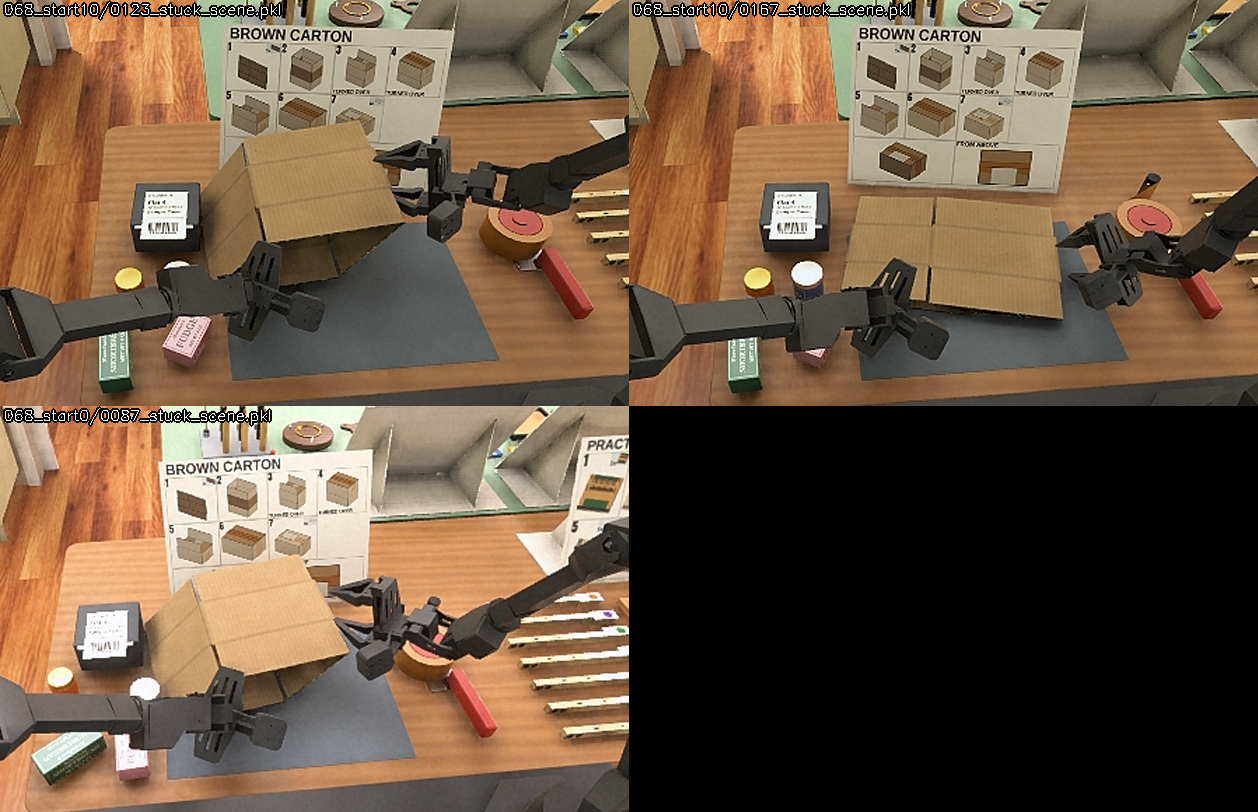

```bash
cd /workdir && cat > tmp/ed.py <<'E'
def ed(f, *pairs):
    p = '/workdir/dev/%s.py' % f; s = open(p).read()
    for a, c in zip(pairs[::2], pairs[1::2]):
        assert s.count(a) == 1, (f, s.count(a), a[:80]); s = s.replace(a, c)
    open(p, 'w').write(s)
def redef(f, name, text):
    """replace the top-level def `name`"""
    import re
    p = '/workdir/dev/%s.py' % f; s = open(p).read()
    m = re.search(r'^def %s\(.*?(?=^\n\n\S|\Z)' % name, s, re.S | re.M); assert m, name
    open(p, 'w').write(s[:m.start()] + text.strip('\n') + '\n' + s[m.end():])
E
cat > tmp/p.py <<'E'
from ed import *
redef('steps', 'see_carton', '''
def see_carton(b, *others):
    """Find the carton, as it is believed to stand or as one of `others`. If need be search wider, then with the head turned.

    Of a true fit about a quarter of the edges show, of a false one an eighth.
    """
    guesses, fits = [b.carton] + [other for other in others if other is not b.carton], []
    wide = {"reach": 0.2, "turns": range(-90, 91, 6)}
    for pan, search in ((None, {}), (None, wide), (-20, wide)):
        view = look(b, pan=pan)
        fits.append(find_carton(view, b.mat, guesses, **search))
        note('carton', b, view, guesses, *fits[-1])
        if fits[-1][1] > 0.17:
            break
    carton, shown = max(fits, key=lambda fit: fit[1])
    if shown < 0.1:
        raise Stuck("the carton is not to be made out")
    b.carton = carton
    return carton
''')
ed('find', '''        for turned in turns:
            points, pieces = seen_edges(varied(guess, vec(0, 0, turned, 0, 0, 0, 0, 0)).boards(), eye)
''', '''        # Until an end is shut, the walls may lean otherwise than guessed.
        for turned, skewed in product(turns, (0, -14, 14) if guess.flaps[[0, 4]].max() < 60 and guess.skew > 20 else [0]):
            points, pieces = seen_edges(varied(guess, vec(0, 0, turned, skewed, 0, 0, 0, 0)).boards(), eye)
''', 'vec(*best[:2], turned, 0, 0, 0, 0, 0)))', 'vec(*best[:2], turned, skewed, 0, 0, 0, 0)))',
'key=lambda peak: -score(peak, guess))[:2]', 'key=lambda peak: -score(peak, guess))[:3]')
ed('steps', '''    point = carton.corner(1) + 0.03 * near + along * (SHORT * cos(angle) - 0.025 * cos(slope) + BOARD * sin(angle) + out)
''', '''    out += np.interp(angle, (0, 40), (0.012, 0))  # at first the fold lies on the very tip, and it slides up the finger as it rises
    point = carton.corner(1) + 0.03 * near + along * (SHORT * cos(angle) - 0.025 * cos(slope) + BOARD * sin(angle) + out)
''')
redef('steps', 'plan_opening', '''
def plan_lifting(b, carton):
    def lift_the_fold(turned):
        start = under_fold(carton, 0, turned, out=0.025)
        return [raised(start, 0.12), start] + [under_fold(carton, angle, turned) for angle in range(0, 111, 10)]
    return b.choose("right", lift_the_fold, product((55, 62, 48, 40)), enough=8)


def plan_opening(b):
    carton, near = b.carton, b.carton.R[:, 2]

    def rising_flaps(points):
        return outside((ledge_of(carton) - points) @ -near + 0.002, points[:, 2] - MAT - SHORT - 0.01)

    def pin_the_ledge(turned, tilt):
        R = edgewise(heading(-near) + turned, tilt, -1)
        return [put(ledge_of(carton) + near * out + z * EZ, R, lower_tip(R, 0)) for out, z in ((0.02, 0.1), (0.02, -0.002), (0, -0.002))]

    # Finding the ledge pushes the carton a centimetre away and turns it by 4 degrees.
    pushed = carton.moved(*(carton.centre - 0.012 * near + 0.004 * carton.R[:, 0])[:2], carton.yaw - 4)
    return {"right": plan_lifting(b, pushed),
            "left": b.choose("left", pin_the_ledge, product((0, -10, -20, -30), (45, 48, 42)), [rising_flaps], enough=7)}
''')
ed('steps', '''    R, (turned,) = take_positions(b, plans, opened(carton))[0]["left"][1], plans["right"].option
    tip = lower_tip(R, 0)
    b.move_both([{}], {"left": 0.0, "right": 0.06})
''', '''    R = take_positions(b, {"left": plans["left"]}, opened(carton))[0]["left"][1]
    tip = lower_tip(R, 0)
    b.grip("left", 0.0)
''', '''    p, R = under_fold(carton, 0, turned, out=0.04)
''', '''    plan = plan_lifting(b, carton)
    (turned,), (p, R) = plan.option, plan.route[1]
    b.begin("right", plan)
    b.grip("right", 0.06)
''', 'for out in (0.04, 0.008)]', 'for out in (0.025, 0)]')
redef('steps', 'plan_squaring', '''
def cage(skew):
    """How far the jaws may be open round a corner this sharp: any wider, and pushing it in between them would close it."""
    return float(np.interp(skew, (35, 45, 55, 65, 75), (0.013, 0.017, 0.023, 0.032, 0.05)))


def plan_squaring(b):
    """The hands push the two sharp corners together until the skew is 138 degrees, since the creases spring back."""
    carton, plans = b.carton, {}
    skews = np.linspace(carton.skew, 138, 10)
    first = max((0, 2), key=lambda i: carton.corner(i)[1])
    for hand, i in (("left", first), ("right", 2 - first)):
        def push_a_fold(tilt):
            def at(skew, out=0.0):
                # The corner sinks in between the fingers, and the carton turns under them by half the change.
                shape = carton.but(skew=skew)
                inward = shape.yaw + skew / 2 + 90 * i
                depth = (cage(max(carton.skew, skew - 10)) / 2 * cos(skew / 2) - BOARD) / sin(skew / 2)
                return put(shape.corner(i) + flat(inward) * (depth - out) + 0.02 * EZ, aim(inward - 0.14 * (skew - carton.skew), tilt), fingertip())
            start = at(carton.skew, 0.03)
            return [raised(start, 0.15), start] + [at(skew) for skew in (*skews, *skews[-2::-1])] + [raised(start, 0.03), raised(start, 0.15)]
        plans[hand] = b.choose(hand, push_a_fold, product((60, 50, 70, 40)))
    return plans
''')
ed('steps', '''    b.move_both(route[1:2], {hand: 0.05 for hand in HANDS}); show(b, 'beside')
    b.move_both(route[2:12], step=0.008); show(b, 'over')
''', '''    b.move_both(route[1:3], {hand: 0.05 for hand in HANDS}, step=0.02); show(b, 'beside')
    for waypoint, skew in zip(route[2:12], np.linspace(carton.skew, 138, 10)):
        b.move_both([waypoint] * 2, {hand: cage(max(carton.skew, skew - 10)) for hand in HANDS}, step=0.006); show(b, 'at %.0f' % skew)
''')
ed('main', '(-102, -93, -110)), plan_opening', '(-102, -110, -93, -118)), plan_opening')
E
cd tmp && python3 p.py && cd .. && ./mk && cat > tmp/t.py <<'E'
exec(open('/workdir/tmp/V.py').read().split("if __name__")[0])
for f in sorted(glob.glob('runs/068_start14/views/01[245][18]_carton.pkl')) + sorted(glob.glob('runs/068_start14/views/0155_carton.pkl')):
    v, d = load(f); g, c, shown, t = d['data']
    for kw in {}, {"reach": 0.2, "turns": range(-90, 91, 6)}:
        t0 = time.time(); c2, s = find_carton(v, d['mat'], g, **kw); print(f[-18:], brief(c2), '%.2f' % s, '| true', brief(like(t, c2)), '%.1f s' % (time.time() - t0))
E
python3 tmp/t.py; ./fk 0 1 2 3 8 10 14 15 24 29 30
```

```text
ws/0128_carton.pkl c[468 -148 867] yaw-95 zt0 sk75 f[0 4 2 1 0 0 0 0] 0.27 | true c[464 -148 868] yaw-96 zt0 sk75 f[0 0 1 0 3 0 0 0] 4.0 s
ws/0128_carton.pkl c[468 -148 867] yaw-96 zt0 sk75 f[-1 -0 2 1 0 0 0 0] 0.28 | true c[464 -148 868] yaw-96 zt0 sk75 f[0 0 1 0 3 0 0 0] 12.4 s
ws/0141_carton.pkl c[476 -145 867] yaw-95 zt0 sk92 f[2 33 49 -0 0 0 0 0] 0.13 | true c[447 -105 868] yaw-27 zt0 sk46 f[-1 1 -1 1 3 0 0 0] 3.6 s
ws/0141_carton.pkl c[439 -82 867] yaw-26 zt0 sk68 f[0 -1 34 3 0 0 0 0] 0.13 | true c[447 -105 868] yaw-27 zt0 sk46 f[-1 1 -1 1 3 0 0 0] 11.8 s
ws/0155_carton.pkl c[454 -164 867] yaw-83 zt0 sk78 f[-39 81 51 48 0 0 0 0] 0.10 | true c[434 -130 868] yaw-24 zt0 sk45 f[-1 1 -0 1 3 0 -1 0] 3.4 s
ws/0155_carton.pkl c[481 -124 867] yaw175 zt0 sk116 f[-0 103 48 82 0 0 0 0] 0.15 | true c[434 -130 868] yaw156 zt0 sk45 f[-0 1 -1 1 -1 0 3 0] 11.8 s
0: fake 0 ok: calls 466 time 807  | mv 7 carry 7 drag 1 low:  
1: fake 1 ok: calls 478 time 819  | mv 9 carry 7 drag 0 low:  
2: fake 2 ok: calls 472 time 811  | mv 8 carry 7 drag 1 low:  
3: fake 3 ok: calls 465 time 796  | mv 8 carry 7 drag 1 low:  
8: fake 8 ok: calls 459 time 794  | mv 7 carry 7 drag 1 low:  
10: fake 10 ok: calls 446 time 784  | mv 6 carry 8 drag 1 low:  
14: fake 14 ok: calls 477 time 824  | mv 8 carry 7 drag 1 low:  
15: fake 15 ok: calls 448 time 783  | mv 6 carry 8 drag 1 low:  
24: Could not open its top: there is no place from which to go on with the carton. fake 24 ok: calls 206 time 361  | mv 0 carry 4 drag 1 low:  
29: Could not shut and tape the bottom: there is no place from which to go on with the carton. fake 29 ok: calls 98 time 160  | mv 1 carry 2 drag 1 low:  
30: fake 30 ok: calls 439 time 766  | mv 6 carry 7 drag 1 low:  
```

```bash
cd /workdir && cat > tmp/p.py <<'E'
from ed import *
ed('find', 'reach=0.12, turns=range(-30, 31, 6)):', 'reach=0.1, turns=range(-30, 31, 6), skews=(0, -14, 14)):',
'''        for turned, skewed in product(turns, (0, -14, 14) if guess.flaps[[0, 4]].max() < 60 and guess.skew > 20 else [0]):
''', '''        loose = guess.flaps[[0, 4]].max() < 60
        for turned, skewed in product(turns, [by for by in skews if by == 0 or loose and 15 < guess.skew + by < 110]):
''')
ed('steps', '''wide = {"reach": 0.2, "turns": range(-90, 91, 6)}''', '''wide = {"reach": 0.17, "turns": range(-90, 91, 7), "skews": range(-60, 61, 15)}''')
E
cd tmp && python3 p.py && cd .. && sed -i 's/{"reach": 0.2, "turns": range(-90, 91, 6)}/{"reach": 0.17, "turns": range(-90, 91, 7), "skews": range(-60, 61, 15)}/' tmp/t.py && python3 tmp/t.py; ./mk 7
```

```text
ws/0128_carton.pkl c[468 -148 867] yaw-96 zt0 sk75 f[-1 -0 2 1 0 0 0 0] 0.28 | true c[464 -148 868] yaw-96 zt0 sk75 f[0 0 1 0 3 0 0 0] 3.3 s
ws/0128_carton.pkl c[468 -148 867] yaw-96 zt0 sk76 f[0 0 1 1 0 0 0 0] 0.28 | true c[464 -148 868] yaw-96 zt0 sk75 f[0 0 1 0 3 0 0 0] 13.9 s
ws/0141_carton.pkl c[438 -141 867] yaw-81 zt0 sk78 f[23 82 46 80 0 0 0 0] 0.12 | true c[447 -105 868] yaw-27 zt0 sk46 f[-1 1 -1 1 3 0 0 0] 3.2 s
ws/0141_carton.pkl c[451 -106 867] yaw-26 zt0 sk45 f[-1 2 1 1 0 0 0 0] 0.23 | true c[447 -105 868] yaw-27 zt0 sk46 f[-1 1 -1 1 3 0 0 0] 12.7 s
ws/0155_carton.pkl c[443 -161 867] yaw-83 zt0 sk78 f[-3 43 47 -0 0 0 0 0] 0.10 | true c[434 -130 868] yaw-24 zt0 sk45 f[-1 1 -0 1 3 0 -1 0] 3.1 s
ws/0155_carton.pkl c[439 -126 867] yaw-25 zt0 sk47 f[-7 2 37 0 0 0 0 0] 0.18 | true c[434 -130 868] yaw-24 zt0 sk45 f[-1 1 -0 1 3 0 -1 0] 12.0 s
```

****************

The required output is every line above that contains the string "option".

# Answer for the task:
ed('steps', '''    R, (turned,) = take_positions(b, plans, opened(carton))[0]["left"][1], plans["right"].option
    (turned,), (p, R) = plan.option, plan.route[1]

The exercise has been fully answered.